Marie-Adélaïde raccrocha, cette invitation ne lui disait rien au départ, c’est quand il avait parlé de surprise qu’elle avait changé d’avis et si ce couillon n’avait pas compris le message qu’elle avait essayé de faire passer c’était à désespérer de lui ! Voilà longtemps qu’un garçon ne s’était pas intéressé à elle, il faut dire qu’avec ses problèmes de peau, les choses n’étaient pas évidentes, mais depuis ce séjour en clinique ses rougeurs avait sinon disparues, du moins tendance à se montrer plus discrètes… Un très léger maquillage là-dessus et si cela ne la transformait pas en top modèle elle passait au moins de la catégorie « à éviter » à celle « passable » Elle se dit qu’elle verrait bien comment tout ça évoluerait… en attendant à défaut d’autre mâle à se mettre sous la main se serait donc Pierre-Octave… Si seulement son traitement pouvait à lui aussi réussir… Elle se vêtit de bleu, il adorait cette couleur, préféra un chemisier plutôt qu’un autre haut à cause de la possibilité de le déboutonner, se maquilla très légèrement, c’est qu’elle ne pouvait pas se mettre n’importe quoi sur sa peau fragile, mais poussa la fantaisie jusqu’à se mettre un peu de fard bleu sur les paupières.

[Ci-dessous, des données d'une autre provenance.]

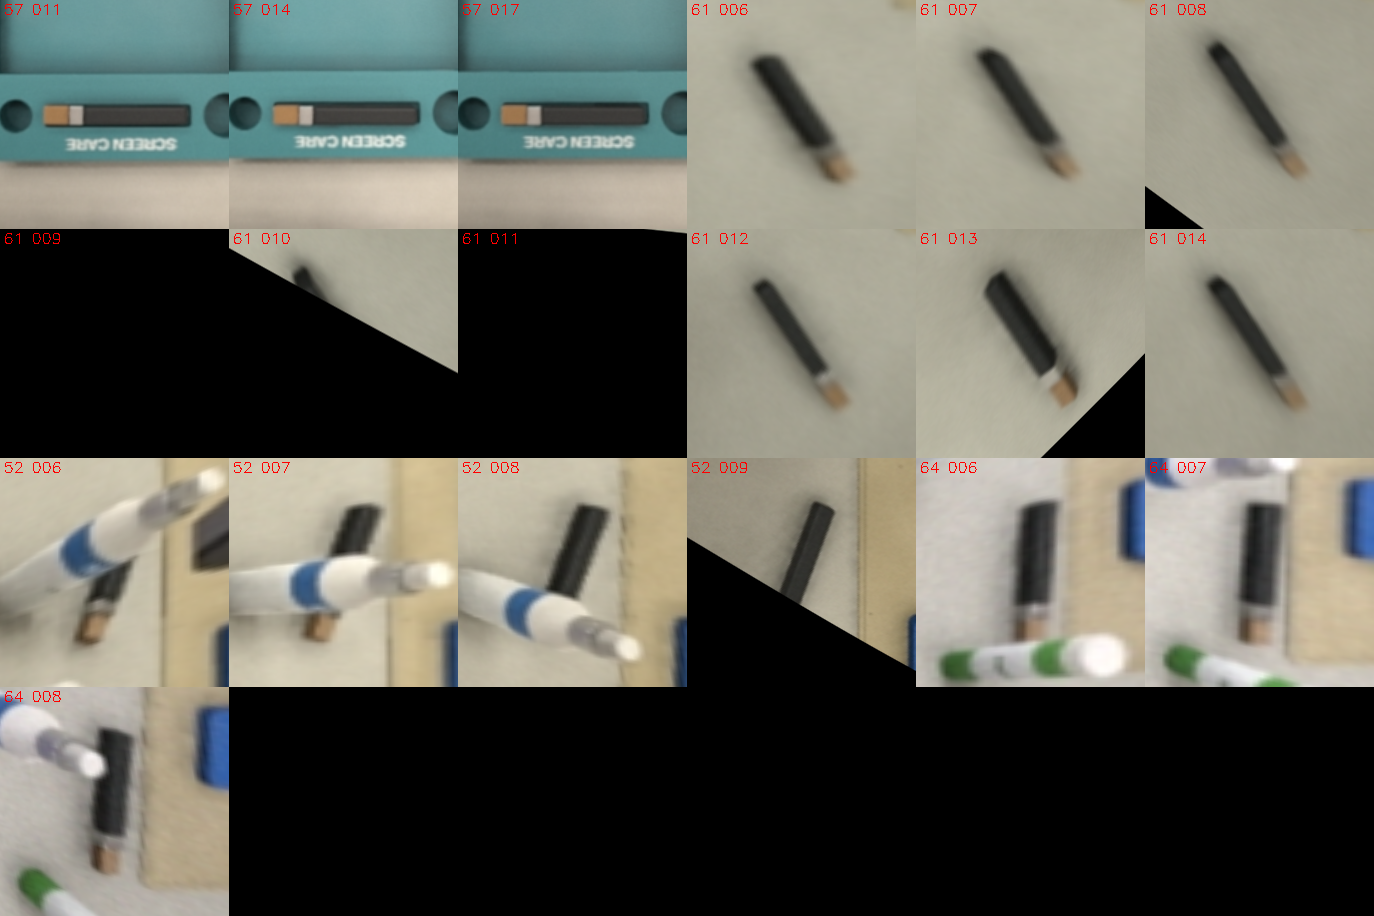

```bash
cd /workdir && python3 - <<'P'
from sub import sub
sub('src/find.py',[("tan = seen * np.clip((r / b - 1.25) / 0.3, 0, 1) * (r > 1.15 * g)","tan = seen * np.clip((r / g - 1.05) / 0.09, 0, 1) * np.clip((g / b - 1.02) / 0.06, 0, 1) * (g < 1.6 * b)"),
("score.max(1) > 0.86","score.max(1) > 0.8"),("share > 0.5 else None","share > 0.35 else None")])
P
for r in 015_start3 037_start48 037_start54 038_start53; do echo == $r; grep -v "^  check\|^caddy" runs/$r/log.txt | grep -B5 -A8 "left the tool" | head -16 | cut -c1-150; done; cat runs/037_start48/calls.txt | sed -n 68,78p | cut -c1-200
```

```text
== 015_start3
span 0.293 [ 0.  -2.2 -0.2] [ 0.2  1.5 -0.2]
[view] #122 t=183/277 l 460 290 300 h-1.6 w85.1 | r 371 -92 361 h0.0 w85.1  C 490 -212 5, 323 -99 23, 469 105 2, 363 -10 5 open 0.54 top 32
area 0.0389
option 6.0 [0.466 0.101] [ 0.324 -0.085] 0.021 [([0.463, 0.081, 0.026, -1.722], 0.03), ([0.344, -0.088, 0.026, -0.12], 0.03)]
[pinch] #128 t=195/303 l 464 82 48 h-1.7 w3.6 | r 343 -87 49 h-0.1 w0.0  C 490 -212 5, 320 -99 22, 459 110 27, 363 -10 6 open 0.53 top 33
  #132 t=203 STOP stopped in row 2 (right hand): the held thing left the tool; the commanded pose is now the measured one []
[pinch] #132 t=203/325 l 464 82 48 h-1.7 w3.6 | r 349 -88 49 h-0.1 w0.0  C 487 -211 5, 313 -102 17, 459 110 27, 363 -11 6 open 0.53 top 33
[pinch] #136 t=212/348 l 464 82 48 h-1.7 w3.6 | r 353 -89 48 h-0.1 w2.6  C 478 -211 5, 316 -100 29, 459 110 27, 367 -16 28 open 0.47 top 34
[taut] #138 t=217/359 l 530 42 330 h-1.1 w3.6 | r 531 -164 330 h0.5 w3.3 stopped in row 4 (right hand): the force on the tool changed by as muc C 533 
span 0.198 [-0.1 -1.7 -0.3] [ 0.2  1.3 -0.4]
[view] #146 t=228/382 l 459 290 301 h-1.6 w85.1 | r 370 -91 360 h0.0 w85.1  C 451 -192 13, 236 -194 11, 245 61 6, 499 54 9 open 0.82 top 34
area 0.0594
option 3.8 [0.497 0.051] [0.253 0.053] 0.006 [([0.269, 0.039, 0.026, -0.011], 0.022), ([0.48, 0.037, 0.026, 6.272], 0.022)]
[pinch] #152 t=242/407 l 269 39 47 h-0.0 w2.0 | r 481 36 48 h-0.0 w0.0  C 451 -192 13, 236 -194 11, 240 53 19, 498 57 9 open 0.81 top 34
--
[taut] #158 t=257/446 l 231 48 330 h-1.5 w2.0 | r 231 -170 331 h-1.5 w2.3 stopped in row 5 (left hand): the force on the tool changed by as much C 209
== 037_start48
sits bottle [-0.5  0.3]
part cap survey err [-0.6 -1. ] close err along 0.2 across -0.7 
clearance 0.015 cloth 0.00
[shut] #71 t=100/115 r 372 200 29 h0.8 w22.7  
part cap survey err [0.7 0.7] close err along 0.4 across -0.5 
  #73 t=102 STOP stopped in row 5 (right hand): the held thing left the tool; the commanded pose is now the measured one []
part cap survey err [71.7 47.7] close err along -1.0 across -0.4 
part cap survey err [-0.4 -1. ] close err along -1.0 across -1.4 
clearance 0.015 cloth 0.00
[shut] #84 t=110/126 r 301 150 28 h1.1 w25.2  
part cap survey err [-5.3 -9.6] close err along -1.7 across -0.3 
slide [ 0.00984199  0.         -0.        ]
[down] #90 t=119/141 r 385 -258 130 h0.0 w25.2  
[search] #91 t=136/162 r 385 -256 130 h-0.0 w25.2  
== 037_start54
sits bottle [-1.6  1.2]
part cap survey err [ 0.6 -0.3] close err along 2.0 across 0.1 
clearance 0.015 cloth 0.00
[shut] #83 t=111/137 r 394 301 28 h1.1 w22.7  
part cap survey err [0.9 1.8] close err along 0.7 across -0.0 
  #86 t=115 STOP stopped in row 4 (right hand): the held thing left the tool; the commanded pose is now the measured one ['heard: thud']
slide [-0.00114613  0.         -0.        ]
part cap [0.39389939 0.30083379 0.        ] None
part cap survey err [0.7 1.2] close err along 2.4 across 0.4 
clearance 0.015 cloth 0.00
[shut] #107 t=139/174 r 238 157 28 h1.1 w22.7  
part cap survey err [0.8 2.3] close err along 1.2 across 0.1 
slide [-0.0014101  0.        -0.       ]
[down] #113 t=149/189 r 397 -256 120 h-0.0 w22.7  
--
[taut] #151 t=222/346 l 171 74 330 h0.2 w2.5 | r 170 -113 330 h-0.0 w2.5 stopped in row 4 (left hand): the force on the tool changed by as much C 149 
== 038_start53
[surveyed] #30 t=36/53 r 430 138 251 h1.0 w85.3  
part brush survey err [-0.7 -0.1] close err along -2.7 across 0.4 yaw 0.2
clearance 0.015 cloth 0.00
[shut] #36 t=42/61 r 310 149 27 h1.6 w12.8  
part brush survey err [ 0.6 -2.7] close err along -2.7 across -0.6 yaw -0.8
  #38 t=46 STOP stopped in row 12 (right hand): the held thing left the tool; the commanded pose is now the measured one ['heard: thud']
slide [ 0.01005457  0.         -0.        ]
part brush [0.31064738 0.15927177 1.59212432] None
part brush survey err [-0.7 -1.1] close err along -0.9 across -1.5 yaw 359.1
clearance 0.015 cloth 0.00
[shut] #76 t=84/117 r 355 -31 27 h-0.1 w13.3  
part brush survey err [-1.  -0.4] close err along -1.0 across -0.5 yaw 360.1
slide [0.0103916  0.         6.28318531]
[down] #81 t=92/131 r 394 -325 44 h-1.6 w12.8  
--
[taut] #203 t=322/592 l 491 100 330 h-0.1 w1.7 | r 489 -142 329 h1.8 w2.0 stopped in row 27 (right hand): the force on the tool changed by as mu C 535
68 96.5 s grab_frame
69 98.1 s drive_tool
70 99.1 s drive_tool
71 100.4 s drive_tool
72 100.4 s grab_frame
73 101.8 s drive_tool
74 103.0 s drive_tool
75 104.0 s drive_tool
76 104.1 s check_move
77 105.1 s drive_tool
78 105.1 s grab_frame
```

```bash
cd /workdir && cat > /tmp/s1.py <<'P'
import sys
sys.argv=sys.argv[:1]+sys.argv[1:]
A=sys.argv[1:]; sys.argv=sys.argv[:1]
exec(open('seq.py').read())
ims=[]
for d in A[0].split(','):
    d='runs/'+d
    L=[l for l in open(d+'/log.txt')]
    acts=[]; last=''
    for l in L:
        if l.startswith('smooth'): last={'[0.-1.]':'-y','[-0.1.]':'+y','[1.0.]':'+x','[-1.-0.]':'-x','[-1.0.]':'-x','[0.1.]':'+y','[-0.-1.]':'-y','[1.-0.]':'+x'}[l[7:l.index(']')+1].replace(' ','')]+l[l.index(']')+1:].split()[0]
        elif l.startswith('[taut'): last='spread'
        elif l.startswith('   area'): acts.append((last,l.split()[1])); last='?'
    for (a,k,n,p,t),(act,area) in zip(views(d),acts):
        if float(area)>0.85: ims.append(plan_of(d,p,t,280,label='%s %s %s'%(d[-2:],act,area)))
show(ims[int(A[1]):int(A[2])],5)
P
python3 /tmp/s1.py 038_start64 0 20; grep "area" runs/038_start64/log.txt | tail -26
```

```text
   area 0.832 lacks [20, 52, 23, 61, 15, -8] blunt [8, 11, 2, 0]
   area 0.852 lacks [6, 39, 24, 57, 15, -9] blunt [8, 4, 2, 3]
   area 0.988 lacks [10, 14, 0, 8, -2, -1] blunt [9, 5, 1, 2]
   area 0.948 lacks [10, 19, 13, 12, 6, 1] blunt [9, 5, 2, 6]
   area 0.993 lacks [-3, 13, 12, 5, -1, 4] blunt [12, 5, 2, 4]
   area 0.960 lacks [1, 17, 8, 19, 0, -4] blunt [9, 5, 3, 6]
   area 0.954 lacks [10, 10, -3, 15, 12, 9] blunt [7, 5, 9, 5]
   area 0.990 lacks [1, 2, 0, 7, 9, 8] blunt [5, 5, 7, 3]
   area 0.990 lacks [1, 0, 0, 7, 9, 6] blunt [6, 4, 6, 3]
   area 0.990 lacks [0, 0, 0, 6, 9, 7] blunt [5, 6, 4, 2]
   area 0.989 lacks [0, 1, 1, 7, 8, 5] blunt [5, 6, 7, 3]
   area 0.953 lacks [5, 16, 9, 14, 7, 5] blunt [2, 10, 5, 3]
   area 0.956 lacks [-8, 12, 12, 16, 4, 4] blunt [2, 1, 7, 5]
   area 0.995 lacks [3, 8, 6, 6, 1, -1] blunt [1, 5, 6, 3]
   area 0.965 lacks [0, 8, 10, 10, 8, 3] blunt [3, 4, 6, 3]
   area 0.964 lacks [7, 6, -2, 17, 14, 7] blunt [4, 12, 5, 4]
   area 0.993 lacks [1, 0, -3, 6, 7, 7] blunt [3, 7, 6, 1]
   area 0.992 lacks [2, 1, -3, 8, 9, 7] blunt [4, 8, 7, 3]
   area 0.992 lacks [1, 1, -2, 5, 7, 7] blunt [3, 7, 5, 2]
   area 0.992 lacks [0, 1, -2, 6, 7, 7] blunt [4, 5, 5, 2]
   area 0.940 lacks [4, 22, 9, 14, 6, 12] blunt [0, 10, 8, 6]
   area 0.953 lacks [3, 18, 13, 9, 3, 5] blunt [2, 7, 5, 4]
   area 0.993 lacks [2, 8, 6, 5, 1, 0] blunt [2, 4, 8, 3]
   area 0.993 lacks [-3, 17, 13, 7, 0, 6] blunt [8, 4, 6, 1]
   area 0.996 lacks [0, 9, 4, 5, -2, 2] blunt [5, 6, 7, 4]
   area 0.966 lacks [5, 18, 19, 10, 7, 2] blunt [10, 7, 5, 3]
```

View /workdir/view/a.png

Pierre-Octave était partagé ! Partagé entre la joie de voir celle dont il était devenu amoureux devant le pas de sa porte et surpris de la voir s’être maquillée le visage ! Mais pourquoi ? Pourquoi ? Farouchement opposé à la prostitution quelle qu’en soit sa forme, il ne pouvait admettre que quelque chose chez une femme lui rappelle les créatures qui s’y adonnaient.
– Quelque chose ne te plait pas ? Demanda la jeune femme !
– Non c’est la surprise, je suis content pour toi, on, dirait que ta peau va vachement mieux !
Il se trouva génial d’avoir trouvé un si beau mensonge en si peu de temps !
Un moment il se demanda s’il ne faisait pas fausse route, mais quand on est amoureux on pardonne beaucoup de choses, il faudra qu’il lui explique qu’il n’aime pas le maquillage. Après tout en discutant, on peut toujours faire évoluer les choses, cette fille n’est pas parfaite, mais lui non plus ne l’était pas !
– Veux tu boire quelque chose ?
– Qu’est ce que tu as de bon ?
– Un jus d’ananas peut-être ?
– Tu n’aurais rien de plus corsé !
– Du café ?
– Non, non laisse tomber, le jus d’ananas ce sera très bien ! Soupira-t-elle.
Ils s’assirent sur le canapé, devant la table basse ou avaient été posé les verres de jus de fruits, ils étaient l’un près de l’autre, parlant de tout et de rien, de la météo, du week-end, de l’actualité, et d’autres billevesées.
– Tu avais parlé d’une surprise ! Dit un moment la jeune fille ?
– Hum… oui, j’ai une surprise !
– Alors c’est quoi ?
– Euh, j’ai pensé qu’on pourrait faire un petit truc tous les deux !
– Hummm, un petit truc, pourquoi pas ? et tu penses à quoi, précisément ?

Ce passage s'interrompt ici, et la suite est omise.